Toxtricity knows two attacks.  “Poison Shout” costs [L] and does 20 damage to each of your opponent’s Pokémon, while also leaving your opponent’s Active Poisoned.  As usual, you don’t apply Weakness or Resistance for any Benched Pokémon you hit.  Both because of attack flavor and improved functionality, I really wish this attack did 20 and Poison to your opponent’s Active, but placed two damage counters instead of doing 20 damage to each opposing Benched Pokémon.  Why?  So you can still take advantage of Electropower to hit your opponent’s Active hard while doing damage spread… but the spread won’t be so easily blocked.  Oh, and “Hammer In” is a filler attack, doing 90 for [LCC].  It should at least be doing 100 for that price, probably more like 120.

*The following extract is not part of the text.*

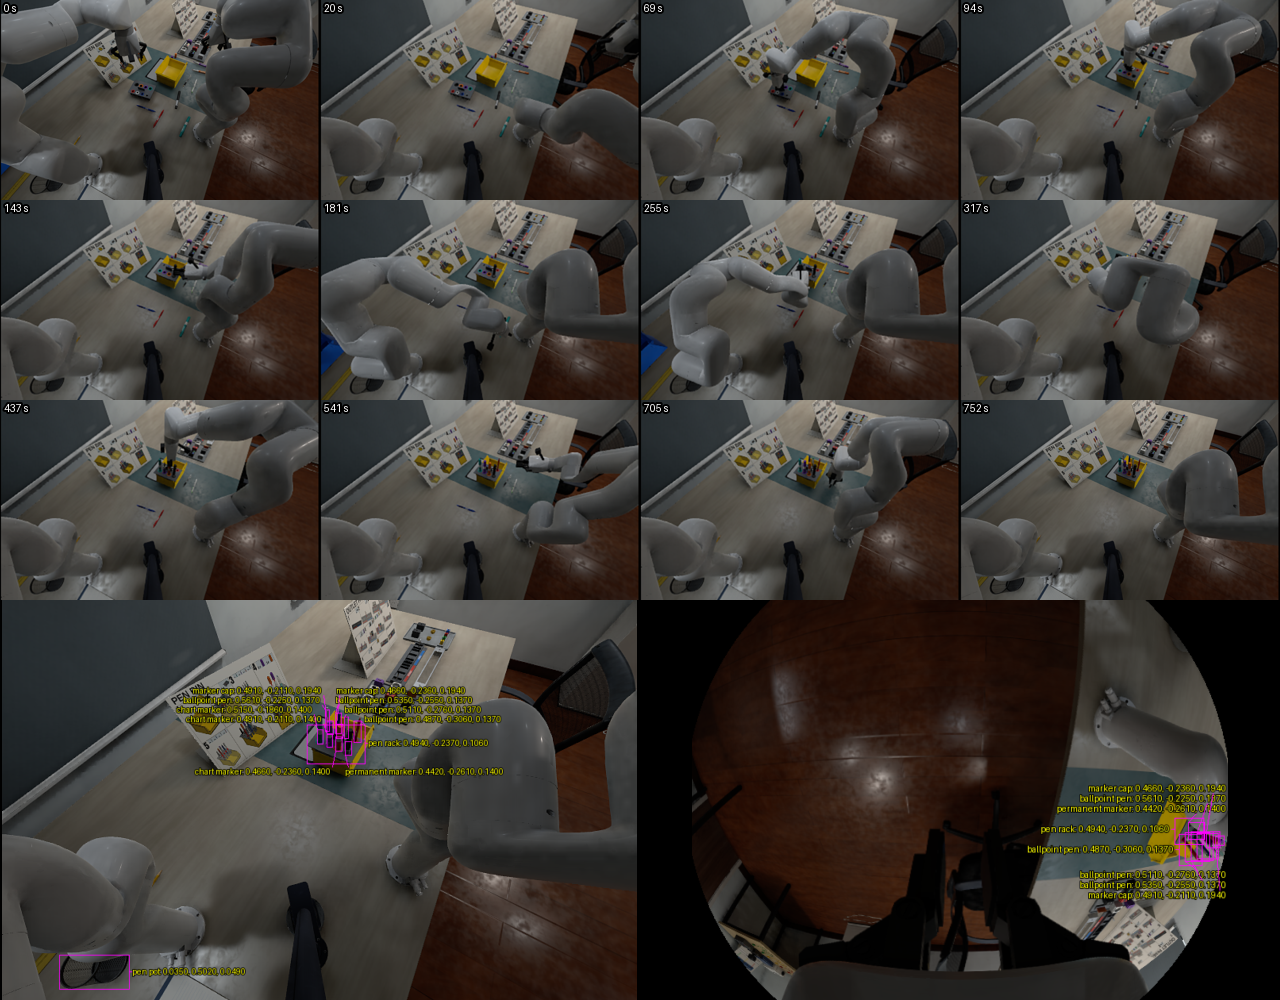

When it comes to fielding Toxtricity, either you’re evolving Toxel (SSH – Rebel Clash 068/192) or Ditto {*}.  If you want to focus on spreading damage, you’ll probably be running multiple Toxtricity and thus have to use Toxel.  If you just need to run a single Toxtricity, then you might be able to just use Ditto {*}.  Toxel offers nothing substantial, but at least its “Tight Jaw” attack costs [L] and lets you flip a coin to try and Paralyze your opponent’s Active.  It also does 10 damage, but Paralysis might buy you the turn you need to evolve.  All of this is conjecture, though.  As is typical, I haven’t tried a Toxtricity deck myself, and I’m having some issues with the PTCGO, so I haven’t even played it in several weeks, let alone faced any Toxtricity decks.

I don’t have a Toxtricity deck to reference, because none of them have performed well in recent tournaments listed over on Limitless.  This could just be bad luck, but I think it is because spreading damage is a less effective in a metagame where so many competitive Pokémon have massive HP scores.  We still see such strategies, but they’re from decks like Galarian Obstagoon… which can use its attack to prevent an opponent’s Basic from attacking it back.  It also uses an Ability to place damage counters, so while the volume of damage being spread is lower, it can go where it does the most good without involving yet another card effect.

Expanded adds more combo partners, but also more competition and counters.  A lot more competition and counters.  What keeps its score from totally tanking, besides me perhaps being too generous, is some of the smaller decks are actually vulnerable to damage spreading tactics.  At least, they are if they’re not expecting damage spread and thus are running few to no counters.  Where Toxtricity can really shine (glow?) is the Limited Format.  Unless you whiff on Toxel or also pull a Basic Pokémon V worth running in a Mulligan deck, run Toxtricity.  Poison Shout isn’t an “I Win” button, but it can be close to it.  Special Conditions and spread are harder to deal with here, and hiding injured Pokémon on your Bench, or just having a bunch of low HP Basics waiting to evolve, are relatively common.


  • Standard: 2/5
  • Expanded: 2/5
  • Limited: 4/5

I guess I’m a fan of Toxtricity – the Pokémon – without even knowing it, because the above scores just barely align with the rest of my review.  Well, I do tend to love using Poison and/or damage spreading effects.  Toxtricity isn’t hopeless, but falls short of what it needs to compete.  A hypothetical metagame shift could help it, but I don’t expect that to happen.